Coronavirus: Hong Kong Airlines supprime des centaines d'emplois

Hong Kong Airlines a précisé qu'elle allait licencier 400 employés, les autres devant prendre un minimum de deux semaines de congé sans solde par mois ou travailler trois jours par semaine du 17 février à la fin juin (archives). KEYSTONE/AP/Kin Cheung sda-ats
Ce contenu a été publié le 07 février 2020 - 12:25
(ATS)

Hong Kong Airlines, déjà en difficulté, va supprimer des centaines d'emplois. La compagnie aérienne, numéro deux de l'ex-colonie britannique, a dans la foulée demandé au reste de son personnel de prendre des congés non payés à cause de l'épidémie de coronavirus.

Les mesures strictes d'entrée et de quarantaine imposées par les pays du monde entier ont eu un impact supplémentaire sur la demande de voyages à Hong Kong, a expliqué la compagnie dans un communiqué, ajoutant qu'elle avait dû prendre "des mesures vigoureuses" pour atténuer les difficultés.

Hong Kong Airlines a précisé qu'elle allait licencier 400 employés, les autres devant prendre un minimum de deux semaines de congé sans solde par mois ou travailler trois jours par semaine du 17 février à la fin juin.

"Hong Kong Airlines n'a jamais connu de période aussi difficile au cours de son histoire", a-t-elle déclaré dans un courriel adressé à l'AFP.

"Alors que l'incertitude plane sur la nature évolutive de ce problème mondial, la faible demande de voyages va probablement se poursuivre pendant la saison estivale et nous devons prendre des mesures supplémentaires pour rester à flot", a-t-elle ajouté.

Après Cathay Pacific

L'annonce de la compagnie, numéro deux de la ville-Etat, intervient quelques jours après que Cathay Pacific a déclaré avoir demandé à l'ensemble de ses 27'000 employés de prendre trois semaines de congé sans solde entre mars et juin en raison de l'effondrement de la demande provoqué par la crise sanitaire.

Hong Kong Airlines est détenue par le conglomérat chinois HNA Group, qui cherche à réduire son endettement.

En novembre, elle avait annoncé qu'elle retarderait le paiement des salaires d'une partie de son personnel par manque de fonds, ce qui a déclenché un avertissement des autorités de régulation concernant sa licence.

Bien qu'elle ait réussi à continuer à voler grâce à une injection de fonds, elle n'en a pas fini avec les difficultés financières.

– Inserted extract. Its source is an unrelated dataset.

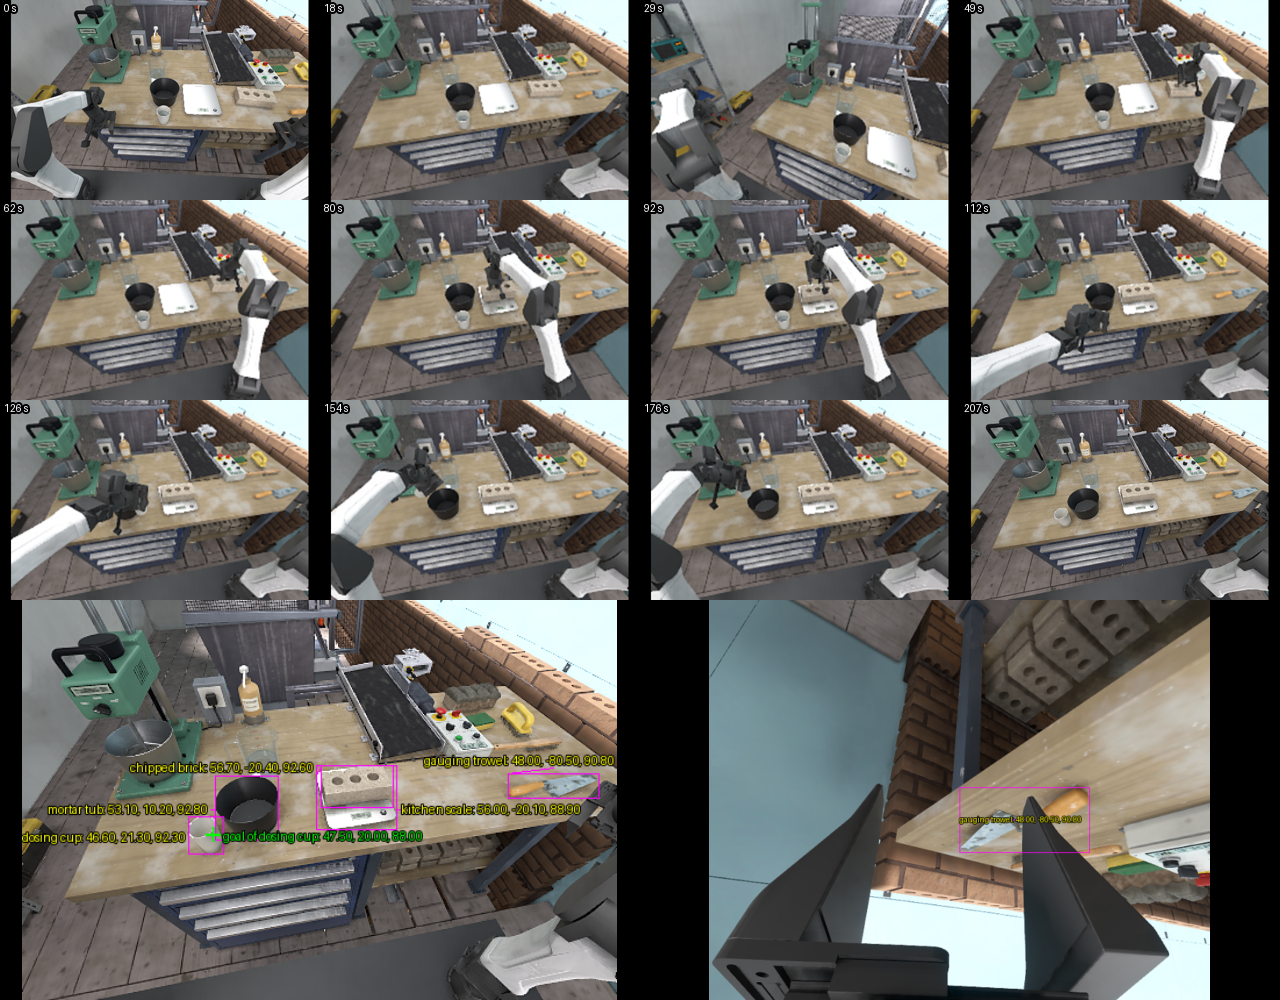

Le virus, qui a infecté 24 personnes dans la ville, dont une est décédée, survient au moment où celle-ci se remet difficilement de plusieurs mois de manifestations parfois violentes qui ont mis à mal l'économie, notamment le secteur clé du tourisme.

Le coronavirus, détecté pour la première fois dans la ville de Wuhan, en Chine centrale, fin 2019, s'est propagé pendant les vacances du Nouvel An lunaire, conduisant un certain nombre de gouvernements dans le monde et en Asie à bloquer les vols à destination et en provenance de Hong Kong, y compris des destinations populaires comme Taïwan et les Philippines.